| Great observation. > The counter example to these companies are the ones that quickly raised capital to dump scooters on public streets before they could be shut down by cities. I live in NYC, and I’m frequently in Westchester (the county immediately north of NYC, for those not familiar with New York). There’s been a large influx of Lime bikes in the past several months. My opinion on Lime - the bike/scooter company - has quickly evolved from idle curiosity, to weak dislike, to outright disdain. That evolution started happening when I saw Lime bikes being parked in arbitrary places that blocked pedestrian foot traffic, but I think the straw that broke the camel’s back was when someone parked a Lime bike directly in the spot I usually place my garbage. Sometimes the hustle of skirting regulation seems to be a net positive. Company culture notwithstanding, I’m happy overall that Uber exists as a concept. I don’t have a savvy opinion about their future, but I enjoy Uber rides significantly more than yellow cabs. Likewise I’ve stayed in Airbnbs before and enjoyed the experience, though I wouldn’t say it’s changed my day to day life as much. But other times it seems like companies are being actively negligent in their awareness of the legislations they’re flippantly ignoring and the consequences of doing so. I don’t have a lot of sympathy for a system being disrupted which depends on the artificial scarcity of taxi medallions. On the other hand I find it very frustrating when my sidewalk or park is “disrupted” by a random bright green bike that yells at you if you try to move it without paying. I wish there were a way to easily categorize the behavior of companies - between those whose cavalier approach to disruption mostly impacts existing incumbents, and those whose approach is actually a pain to end users. Sometimes the laws are legitimately outdated or very inefficient, and disregarding them vastly improves the user experience. But other times - like with Lime - it feels as though companies are pointing to those examples so they can get away with a “product” that automatically opts you into a “new normal” just because a subset of people use it. |
Lime's disruption did not change the artificial scarcity of public space that isn't dedicated to cars.

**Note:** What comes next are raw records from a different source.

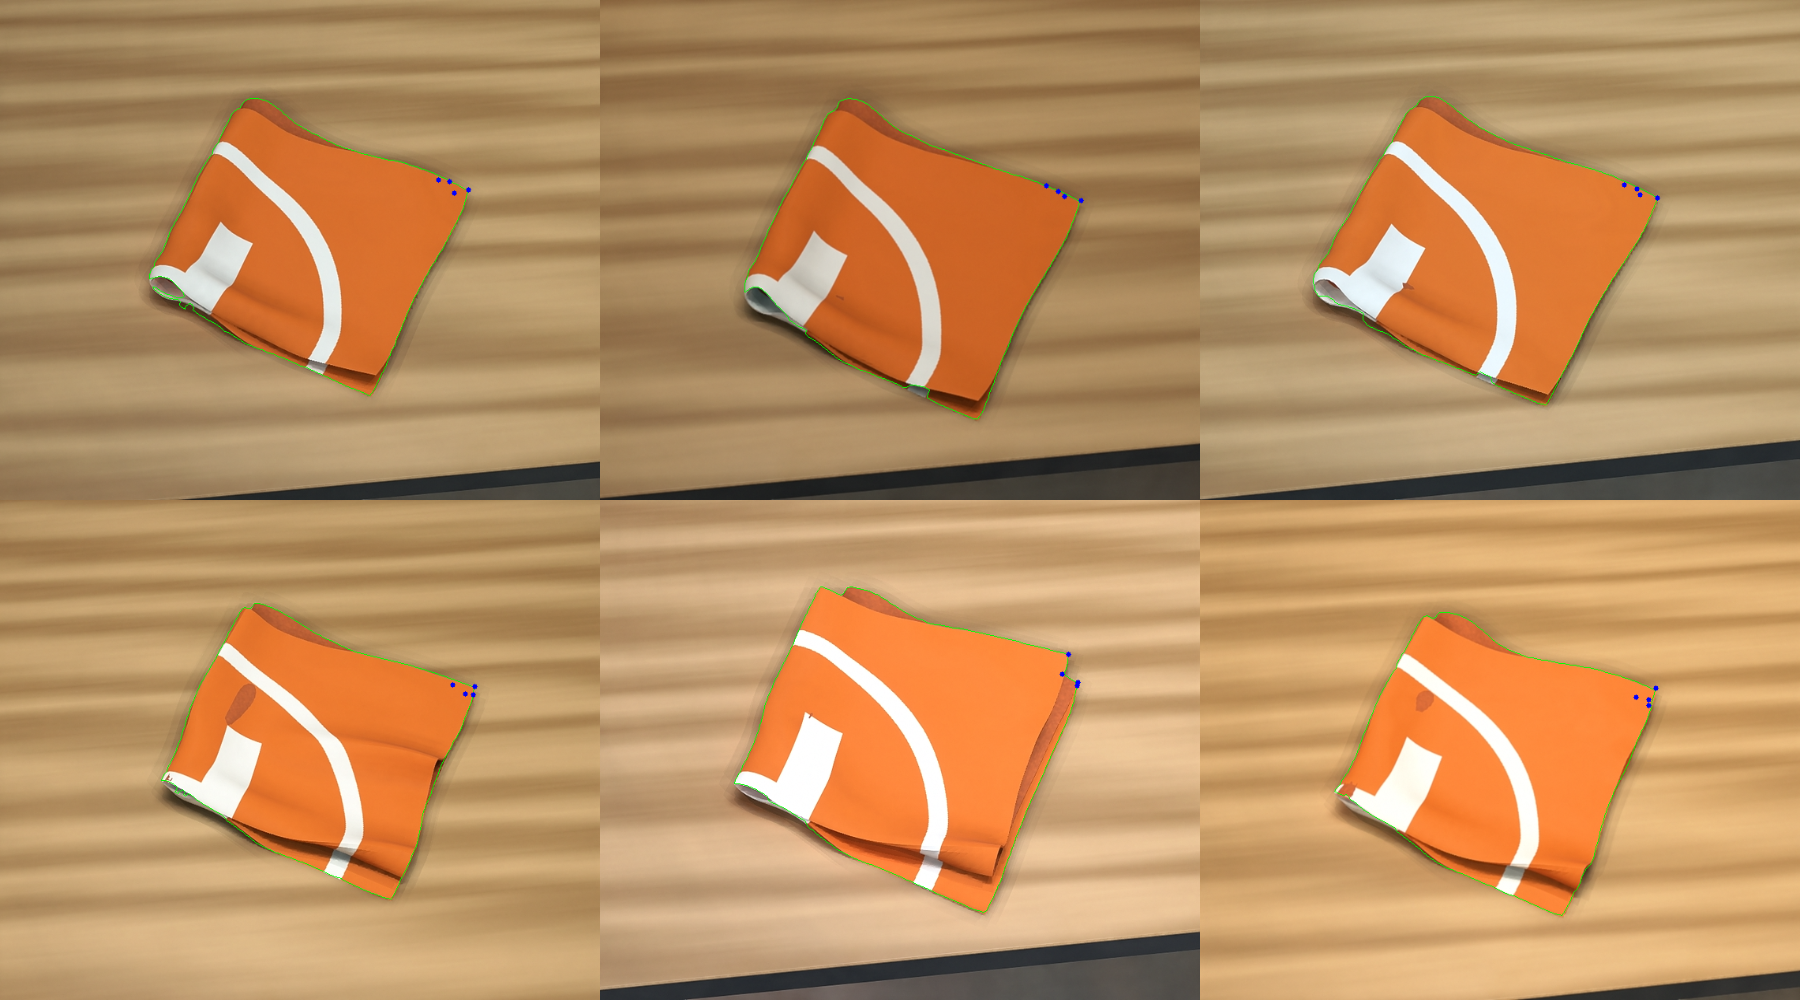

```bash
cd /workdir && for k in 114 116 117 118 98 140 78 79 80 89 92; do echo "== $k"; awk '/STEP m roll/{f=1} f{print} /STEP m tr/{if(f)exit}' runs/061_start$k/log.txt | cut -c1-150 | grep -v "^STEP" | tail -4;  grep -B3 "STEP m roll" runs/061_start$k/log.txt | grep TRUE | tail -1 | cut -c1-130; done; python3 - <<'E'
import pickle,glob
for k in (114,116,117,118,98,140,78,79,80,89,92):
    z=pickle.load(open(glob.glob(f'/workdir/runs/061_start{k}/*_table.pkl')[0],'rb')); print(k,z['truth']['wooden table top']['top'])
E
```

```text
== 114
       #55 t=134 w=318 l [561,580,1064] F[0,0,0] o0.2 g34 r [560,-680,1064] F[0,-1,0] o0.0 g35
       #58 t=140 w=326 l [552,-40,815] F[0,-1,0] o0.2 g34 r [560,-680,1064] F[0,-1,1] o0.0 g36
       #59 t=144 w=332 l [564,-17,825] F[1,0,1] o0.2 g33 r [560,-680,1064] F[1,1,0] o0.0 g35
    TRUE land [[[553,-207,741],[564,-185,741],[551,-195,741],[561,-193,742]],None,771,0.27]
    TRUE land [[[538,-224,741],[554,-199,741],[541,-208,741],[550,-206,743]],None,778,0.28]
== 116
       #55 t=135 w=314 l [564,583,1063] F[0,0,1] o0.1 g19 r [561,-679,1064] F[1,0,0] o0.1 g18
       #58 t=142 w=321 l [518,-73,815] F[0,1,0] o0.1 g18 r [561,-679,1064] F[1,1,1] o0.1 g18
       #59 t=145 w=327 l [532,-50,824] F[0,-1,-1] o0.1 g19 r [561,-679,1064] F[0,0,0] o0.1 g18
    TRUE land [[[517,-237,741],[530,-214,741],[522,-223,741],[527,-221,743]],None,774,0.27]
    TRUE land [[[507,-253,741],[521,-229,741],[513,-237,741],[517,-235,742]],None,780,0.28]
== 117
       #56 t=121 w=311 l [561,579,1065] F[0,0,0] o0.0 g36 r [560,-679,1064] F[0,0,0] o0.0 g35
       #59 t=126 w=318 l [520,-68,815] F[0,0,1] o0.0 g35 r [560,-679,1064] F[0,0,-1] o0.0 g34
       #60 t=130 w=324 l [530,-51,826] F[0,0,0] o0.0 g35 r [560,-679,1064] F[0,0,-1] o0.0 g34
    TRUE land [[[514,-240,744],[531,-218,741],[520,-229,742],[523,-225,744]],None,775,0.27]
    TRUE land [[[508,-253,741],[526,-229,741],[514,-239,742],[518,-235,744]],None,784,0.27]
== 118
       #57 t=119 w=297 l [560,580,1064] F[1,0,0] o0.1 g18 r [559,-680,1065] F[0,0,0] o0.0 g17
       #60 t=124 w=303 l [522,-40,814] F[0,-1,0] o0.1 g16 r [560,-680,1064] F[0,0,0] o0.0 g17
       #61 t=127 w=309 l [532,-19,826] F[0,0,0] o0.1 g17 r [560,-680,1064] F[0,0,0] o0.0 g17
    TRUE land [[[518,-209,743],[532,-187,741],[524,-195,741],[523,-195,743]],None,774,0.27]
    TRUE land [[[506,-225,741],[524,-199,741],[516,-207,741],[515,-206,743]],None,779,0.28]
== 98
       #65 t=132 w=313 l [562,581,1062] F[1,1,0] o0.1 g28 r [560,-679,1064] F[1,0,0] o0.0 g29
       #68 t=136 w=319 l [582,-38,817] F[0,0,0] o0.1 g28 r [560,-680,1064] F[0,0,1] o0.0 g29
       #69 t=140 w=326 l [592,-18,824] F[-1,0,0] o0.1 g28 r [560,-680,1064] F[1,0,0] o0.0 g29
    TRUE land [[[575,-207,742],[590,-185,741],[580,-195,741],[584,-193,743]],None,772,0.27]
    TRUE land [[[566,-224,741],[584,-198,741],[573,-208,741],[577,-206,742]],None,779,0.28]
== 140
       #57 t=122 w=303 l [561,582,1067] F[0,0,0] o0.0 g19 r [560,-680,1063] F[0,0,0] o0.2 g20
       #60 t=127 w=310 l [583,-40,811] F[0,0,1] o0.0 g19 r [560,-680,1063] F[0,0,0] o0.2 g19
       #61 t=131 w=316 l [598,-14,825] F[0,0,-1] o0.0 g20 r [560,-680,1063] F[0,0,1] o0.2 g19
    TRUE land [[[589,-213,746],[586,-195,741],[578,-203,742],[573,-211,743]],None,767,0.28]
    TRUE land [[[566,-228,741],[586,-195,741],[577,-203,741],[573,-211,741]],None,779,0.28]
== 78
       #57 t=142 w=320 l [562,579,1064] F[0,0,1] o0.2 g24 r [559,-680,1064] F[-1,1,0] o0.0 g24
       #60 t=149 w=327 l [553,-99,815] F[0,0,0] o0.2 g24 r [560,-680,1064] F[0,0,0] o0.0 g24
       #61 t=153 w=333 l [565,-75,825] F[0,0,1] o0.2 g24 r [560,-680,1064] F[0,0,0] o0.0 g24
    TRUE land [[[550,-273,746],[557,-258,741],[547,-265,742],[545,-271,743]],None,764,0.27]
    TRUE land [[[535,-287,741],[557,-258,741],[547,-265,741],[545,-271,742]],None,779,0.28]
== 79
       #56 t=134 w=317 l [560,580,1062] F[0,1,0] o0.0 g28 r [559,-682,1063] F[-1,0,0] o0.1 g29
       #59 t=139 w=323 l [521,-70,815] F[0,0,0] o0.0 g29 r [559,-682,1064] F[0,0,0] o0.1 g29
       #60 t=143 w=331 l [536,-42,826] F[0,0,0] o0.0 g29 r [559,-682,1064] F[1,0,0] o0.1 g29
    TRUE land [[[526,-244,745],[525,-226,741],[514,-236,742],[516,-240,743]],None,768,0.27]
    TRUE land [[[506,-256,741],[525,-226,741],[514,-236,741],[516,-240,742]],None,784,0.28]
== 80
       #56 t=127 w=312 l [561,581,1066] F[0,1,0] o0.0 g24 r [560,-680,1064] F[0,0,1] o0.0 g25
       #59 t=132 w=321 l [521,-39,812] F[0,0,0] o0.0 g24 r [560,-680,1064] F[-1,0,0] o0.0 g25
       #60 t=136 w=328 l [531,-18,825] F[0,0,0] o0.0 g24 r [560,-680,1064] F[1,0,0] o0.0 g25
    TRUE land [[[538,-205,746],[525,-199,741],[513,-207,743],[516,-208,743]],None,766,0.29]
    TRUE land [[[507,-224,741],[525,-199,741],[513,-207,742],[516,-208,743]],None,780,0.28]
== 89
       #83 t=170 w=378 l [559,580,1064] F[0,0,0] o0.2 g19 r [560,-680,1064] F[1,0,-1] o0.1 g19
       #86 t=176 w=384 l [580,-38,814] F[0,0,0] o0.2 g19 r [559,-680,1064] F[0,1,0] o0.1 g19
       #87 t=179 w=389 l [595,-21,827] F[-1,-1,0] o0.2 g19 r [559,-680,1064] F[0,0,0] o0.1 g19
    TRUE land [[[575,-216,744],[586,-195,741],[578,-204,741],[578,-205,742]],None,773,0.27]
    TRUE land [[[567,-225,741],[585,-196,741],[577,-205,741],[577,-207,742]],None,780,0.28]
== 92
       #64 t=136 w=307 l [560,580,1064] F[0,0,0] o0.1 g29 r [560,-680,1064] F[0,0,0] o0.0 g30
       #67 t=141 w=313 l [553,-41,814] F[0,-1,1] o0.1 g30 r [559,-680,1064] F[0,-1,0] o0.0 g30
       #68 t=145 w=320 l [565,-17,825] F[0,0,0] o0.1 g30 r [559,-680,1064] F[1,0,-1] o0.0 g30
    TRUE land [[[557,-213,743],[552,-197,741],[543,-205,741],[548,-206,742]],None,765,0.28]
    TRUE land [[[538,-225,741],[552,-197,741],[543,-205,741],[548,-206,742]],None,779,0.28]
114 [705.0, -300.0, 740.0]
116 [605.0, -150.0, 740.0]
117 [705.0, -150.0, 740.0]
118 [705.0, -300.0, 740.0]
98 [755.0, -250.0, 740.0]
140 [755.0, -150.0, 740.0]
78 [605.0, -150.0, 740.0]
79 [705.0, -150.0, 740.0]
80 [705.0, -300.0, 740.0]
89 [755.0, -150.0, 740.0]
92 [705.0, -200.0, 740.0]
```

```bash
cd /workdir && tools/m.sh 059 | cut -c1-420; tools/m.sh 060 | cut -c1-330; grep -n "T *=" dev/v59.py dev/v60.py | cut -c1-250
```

Public space in the NY metro area is largely devoted to car driving and car parking. An Uber car can tap into this vast resource, but a Lime bike cannot. Things that are not cars are forced to compete for the scarce non-car space. This includes pedestrians, Lime bikes, and garbage bins. Note that Uber is only significantly controversial in places like Manhattan, where car-dedicated space is most scarce.
I think this is part of why these two types of companies have (mostly) fallen on opposite sides of public opinion.